Pérdidas reales

Edición Impresa

Rosana Grisolía,

Psicóloga

El duelo, en tanto proceso, refiere a un trabajo en que las pérdidas sufridas en lo real, puedan ser elaboradas en lo psíquico. Las personas en el transcurso de la vida enfrentan pérdidas.

El fallecimiento de un ser querido, pero también – aunque con connotaciones diferentes- un retiro laboral, una enfermedad, el transcurrir desde una etapa vital hacia otra, los cambios en las relaciones, las rupturas amorosas, las mudanzas, quiebres o modificaciones en la condición de trabajador o en la situación económica -entre otras situaciones vitales- implican para el sujeto atravesar duelos.

Si algo se pierde o modifica en lo real, el sujeto debe realizar un esfuerzo que implica temporalidad. A través de él, podrá paulatinamente -y a partir de una labor pesarosa- reconocer y aceptar aquellas modificaciones acaecidas en la realidad, y aquello que se modifica en él (por cuanto, en el mismo psiquismo deben operar transformaciones derivadas del hecho cierto que acontece en lo exterior y vincular).

Ahora bien, los niños también experimentan duelos ante las pérdidas. Algunas de estas están implicadas en el mismo hecho de “ir viviendo”.

Ejemplos significativos que madres o padres recuerdan (“dejó la teta y no quiere comer la papilla”, “lloró durante una semana al ingresar al jardín”, “está silencioso, no quiere hablar desde que murió el abuelo”, “a partir de nuestra separación, está rebelde, no hace los deberes”) son indicadores de modos peculiares con que cada niño expresa su afecto, su dolor, las formas en que transita distintas pérdidas.

Ahora bien, cuando muere una persona vinculada afectivamente al niño, no solo es menester que opere el proceso del duelo, sino también es necesario que los adultos estén presentes, por cuanto son ellos quienes deben comunicar, contener, acompañar. Muchas veces esta disponibilidad se dificulta por cuanto quienes están a cargo de la crianza transitan, a su vez, procesos dolorosos de pérdida.

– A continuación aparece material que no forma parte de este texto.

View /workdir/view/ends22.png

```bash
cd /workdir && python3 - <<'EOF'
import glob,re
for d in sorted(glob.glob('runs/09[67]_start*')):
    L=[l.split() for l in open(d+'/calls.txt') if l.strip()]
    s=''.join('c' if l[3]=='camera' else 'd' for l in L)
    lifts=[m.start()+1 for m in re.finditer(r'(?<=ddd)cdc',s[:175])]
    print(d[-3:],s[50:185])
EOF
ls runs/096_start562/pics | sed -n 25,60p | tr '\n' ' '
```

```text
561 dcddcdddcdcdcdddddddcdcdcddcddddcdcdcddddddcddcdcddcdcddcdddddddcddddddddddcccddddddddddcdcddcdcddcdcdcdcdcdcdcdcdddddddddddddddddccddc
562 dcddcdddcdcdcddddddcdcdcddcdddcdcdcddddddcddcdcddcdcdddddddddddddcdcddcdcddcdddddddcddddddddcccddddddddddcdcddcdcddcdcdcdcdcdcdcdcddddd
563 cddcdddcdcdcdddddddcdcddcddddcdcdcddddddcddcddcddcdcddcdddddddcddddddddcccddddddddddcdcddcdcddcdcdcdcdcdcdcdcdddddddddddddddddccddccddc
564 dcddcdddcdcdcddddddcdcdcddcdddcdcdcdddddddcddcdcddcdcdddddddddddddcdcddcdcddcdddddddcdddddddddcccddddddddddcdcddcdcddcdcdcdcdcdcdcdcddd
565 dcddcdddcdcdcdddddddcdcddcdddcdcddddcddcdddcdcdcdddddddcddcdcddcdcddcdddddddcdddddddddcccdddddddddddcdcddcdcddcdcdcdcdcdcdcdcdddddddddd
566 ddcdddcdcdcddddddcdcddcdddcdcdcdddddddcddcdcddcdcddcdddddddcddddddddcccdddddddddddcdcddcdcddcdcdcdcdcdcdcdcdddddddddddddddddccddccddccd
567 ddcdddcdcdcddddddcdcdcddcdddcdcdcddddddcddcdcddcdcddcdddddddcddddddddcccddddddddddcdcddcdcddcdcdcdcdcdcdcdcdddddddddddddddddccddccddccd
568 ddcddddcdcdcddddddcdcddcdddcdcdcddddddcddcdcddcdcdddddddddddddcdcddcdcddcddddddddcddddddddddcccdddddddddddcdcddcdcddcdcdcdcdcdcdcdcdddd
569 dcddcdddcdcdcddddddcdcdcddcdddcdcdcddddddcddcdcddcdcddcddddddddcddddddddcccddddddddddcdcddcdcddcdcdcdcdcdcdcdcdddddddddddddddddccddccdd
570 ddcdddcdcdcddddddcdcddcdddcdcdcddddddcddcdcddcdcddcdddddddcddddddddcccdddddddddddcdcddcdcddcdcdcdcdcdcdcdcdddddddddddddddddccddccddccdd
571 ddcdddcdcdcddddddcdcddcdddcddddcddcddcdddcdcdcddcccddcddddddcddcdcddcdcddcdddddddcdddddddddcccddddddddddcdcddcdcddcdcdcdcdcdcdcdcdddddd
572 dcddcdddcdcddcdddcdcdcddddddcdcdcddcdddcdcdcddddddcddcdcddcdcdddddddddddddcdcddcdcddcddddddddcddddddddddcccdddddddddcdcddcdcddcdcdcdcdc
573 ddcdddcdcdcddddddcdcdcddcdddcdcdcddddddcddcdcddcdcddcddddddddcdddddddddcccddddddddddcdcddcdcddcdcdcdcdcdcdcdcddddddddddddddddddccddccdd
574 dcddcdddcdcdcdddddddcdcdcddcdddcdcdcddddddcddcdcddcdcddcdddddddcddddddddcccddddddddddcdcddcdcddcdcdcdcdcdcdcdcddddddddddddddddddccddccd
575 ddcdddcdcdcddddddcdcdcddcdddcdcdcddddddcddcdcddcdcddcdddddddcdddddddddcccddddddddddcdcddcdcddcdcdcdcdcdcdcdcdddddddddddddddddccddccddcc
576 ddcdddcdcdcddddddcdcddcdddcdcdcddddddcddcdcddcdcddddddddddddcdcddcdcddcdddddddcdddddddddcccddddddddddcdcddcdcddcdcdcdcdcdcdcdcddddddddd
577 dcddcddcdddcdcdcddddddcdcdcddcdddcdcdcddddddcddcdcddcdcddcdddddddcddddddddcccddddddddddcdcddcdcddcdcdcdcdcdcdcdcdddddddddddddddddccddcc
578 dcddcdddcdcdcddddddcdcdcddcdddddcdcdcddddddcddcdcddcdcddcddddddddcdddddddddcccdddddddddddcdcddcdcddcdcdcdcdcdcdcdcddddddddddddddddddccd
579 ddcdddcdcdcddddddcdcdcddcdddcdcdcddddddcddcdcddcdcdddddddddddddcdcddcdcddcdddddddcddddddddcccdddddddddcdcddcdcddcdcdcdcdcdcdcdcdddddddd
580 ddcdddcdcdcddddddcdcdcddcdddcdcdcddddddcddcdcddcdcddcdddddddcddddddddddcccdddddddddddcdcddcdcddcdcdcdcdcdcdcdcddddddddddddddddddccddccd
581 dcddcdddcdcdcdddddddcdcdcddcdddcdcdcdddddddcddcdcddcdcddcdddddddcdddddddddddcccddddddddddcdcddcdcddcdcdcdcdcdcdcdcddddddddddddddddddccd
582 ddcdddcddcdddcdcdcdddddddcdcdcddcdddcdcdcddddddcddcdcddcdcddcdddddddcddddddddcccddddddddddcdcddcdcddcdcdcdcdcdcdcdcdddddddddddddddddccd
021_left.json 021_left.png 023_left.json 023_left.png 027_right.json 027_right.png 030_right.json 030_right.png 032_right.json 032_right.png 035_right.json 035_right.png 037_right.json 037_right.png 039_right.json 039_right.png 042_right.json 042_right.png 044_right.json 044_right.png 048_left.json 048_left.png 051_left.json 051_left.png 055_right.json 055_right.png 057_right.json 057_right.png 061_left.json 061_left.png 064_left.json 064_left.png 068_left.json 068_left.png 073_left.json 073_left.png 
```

¿Cómo acompañar a los hijos?

Por una parte, a partir de la palabra. Si bien no todo puede ser dicho, es necesario que -desde la propia forma en que cada sistema familiar pueda entenderlo- se comunique lo acontecido. No hacerlo, no implica que el niño no perciba. La palabra significa y alivia la incertidumbre y los temores que pudiera experimentar.

A su vez, se debe tener en cuenta de qué manera ese mensaje debe ser codificado, expresado, transmitido. Para ello, es menester considerar cuál es la escucha del niño, qué uso de la lengua y con qué representaciones de las pérdidas ese niño pudiera trabajar de acuerdo a su edad y a su entendimiento.

Especial importancia merece el conocimiento del vínculo que ha guardado el niño con la persona fallecida, la intensidad del afecto, las maneras de manifestación del mismo, y las posibles expresiones con que pudiera manifestar el dolor y que pudieran ser conducentes para la elaboración psíquica de la pérdida.

De ello se deriva la disponibilidad que deben asumir los padres para recibir desde el niño las manifestaciones de afecto y aún las conductas que lo vehiculicen, lo cual permite al niño saber que, pese a lo que se pierde, siempre habrá una persona significativa que esté allí para sostener, acompañar, y ser receptáculo y facilitador de las expresiones que el niño necesite exteriorizar.

Se trata, entonces, de comunicar acorde a lo que el niño -como receptor- puede interpretar, ser capaces de leer lo que nos quiere expresar, estar para contener y acompañar, brindar afecto y disponibilidad para él durante el proceso que deba transitar.

También, poder percibir cuando alguna conducta, reacción o modificación en su estado anímico pudiera ser indicador -no ya del tránsito por un duelo normal- sino de alguna perturbación anímica que requiriese algún abordaje específico, ante dificultades no esperables en la elaboración psíquica de la pérdida.

Pensar que la vida misma implica cambios -lo que conlleva que algo se pierda y algo nuevo acontezca- sería, tal vez, un marco posible para poder integrar la idea de la muerte a nuestro propio devenir.